Pierwszy ma malowany tyłek, wydech jakiś dziwny (samoróbka jakaś czy inne rzemiosło). W sumie to niewiele widać i nie mam pojęcia jak on tam tego crashpada wcisnął do lewej owiewki, jak obejście to nie wytrzyma gleby i sam połamie owiewki, jak weszło bez cięcia plastiku to mocowania owiewek coś mu solidnie skosiło
Sieknięty był niemal na pewno, ale można dać mu szanse i obejrzeć szczególnie jak jeszcze odrobinkę zejdzie z ceny.
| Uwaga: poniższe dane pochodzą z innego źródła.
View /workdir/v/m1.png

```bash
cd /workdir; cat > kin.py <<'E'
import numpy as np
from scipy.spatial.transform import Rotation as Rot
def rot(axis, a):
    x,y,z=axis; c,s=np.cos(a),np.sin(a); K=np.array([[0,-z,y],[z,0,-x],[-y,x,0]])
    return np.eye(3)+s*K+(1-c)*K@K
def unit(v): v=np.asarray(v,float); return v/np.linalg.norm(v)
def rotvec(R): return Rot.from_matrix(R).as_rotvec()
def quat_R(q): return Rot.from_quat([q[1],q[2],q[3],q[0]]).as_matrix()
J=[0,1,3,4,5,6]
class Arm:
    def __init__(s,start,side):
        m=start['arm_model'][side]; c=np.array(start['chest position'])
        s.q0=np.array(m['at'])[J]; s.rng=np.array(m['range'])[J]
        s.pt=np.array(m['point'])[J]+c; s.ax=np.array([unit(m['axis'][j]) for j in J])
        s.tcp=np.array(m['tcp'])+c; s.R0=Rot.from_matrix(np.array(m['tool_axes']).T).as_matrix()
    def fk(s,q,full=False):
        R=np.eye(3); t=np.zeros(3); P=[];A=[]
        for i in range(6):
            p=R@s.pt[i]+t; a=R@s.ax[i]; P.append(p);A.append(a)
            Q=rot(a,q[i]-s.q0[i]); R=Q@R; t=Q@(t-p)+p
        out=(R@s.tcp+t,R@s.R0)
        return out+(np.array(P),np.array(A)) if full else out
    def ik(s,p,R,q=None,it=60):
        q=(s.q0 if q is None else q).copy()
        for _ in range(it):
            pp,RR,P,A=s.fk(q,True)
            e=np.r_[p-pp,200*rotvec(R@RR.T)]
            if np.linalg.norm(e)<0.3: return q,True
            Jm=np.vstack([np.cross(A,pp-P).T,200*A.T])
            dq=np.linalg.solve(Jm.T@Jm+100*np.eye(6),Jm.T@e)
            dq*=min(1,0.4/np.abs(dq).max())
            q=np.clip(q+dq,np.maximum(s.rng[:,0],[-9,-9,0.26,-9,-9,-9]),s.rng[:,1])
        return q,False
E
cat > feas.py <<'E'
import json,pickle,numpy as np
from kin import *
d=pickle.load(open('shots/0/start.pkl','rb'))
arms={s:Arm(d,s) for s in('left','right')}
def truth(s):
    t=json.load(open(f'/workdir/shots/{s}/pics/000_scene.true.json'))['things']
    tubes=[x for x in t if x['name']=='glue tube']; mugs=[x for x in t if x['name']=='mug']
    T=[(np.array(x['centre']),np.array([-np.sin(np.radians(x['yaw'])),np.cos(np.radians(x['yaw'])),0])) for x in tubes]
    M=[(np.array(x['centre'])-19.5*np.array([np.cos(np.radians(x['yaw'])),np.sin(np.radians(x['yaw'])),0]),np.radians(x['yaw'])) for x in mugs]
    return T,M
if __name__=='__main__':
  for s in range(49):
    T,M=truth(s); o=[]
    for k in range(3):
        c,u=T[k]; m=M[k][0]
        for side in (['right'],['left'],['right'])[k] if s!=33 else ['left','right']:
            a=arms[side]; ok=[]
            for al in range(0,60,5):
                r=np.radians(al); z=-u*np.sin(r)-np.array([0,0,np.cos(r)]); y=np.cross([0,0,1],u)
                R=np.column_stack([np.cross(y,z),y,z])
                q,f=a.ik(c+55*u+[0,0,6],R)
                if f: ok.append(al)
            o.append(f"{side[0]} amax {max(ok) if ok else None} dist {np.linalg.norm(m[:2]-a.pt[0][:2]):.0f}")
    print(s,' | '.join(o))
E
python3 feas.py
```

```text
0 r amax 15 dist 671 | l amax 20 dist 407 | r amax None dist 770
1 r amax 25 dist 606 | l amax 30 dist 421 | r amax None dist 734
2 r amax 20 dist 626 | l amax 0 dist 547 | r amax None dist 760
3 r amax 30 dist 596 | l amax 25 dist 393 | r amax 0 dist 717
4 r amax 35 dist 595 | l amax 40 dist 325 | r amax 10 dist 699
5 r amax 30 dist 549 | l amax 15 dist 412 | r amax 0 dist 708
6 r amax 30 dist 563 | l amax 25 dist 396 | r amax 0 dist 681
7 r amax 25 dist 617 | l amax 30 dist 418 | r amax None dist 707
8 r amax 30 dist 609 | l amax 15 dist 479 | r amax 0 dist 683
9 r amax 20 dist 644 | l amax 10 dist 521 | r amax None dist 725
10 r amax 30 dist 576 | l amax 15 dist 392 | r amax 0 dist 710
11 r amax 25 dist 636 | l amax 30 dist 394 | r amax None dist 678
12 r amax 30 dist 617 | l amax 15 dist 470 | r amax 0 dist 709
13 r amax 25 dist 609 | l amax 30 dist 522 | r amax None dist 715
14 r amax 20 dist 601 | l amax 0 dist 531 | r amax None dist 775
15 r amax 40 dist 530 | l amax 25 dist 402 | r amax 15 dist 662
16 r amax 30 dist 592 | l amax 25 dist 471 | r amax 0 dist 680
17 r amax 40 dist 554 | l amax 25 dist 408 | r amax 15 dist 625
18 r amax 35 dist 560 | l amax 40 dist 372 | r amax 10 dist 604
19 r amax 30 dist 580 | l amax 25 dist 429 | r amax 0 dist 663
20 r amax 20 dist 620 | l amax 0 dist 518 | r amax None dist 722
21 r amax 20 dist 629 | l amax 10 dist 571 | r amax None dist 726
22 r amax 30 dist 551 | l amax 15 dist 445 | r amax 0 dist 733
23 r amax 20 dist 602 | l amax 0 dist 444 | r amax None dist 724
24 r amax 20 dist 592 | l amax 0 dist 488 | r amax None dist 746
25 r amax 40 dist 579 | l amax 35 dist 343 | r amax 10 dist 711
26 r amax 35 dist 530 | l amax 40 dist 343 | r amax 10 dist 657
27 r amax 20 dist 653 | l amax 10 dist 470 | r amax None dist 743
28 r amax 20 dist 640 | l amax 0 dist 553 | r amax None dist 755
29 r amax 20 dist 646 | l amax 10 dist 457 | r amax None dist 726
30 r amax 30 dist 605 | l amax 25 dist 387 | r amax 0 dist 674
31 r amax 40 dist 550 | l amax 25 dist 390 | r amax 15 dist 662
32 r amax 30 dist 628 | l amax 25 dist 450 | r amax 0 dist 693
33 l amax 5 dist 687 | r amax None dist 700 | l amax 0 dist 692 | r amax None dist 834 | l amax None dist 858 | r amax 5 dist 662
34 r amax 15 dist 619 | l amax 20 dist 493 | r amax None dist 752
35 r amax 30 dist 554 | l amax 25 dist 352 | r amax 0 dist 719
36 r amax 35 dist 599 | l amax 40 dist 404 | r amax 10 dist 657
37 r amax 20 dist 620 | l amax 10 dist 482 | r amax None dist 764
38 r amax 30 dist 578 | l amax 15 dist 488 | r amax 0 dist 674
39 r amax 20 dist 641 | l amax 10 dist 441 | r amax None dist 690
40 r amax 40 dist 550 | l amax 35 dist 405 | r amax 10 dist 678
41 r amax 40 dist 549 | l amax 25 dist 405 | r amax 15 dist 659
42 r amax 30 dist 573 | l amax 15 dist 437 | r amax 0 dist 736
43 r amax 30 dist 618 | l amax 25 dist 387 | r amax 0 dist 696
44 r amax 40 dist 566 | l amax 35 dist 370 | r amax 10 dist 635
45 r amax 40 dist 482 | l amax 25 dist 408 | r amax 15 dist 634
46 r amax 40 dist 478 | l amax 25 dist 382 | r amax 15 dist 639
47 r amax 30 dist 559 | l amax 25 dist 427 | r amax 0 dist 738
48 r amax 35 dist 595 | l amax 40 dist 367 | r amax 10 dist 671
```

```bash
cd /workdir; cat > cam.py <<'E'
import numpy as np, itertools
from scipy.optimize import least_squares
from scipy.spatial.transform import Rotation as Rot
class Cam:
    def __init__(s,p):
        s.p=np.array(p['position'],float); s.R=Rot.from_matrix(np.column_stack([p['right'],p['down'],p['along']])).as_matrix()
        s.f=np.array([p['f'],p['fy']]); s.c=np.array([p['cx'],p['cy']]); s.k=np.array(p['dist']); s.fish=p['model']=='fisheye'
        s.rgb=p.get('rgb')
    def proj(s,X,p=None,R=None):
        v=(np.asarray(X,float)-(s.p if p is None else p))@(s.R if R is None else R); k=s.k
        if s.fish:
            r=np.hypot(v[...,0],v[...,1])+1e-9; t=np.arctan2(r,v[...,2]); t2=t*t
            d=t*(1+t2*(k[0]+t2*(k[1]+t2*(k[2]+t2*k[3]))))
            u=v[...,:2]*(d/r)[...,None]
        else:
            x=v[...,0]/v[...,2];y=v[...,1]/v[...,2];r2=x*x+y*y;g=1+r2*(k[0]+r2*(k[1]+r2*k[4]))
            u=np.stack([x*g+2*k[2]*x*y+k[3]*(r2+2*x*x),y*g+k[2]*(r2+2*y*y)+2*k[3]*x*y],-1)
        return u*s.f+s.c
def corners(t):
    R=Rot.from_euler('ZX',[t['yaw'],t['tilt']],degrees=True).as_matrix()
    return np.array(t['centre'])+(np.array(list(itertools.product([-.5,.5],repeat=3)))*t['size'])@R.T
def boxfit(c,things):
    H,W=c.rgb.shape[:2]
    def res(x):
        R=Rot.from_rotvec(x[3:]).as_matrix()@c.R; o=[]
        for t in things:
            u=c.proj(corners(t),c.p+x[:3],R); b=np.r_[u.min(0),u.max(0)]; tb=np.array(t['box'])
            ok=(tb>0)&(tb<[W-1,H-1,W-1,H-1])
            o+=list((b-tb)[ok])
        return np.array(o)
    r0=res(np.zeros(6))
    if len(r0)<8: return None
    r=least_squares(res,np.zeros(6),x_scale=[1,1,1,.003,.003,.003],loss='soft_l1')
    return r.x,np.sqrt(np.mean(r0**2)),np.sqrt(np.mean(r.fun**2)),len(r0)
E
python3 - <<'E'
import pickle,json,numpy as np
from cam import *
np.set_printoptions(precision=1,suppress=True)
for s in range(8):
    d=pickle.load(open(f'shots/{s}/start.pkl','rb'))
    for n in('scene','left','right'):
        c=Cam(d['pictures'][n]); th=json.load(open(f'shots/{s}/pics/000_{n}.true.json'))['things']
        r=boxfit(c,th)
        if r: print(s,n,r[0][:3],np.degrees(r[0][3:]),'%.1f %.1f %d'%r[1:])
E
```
Drugi ma solidnie skręcony przebieg (ma co najmniej drugie tyle), ale poza prawym ciężarkiem na clipoie (a raczej jego brakiem, cholera go wie, może się po prostu odkręcił i odpadł), no i ta szyba dziwacznie zmatowiała jakaś. Jeszcze kilka rys które tak właściwie w 10-cio letnim sporcie to + (bo jak nie ma to jest malowany). Ale wygląda najładniej z tych trzech.
Trzeci kupiasto wygląda, malowany cały, jeśli OC skończyło mu się 2 tygodnie temu
Hmm... to zawsze jakieś komplikacje mogą wyjść, w najlepszym wypadku trzeba będzie zapłacić od momentu w którym się skończyło. I w sumie poza wydechem to nic ciekawego.
Tyle ze zdjęć, ja bym się im dokładnie przyjrzał (tym bardziej że to moto poniżej średniej ceny) silnik, skrzynia, czy jedzie tak jak powinien, czyli w sumie standard.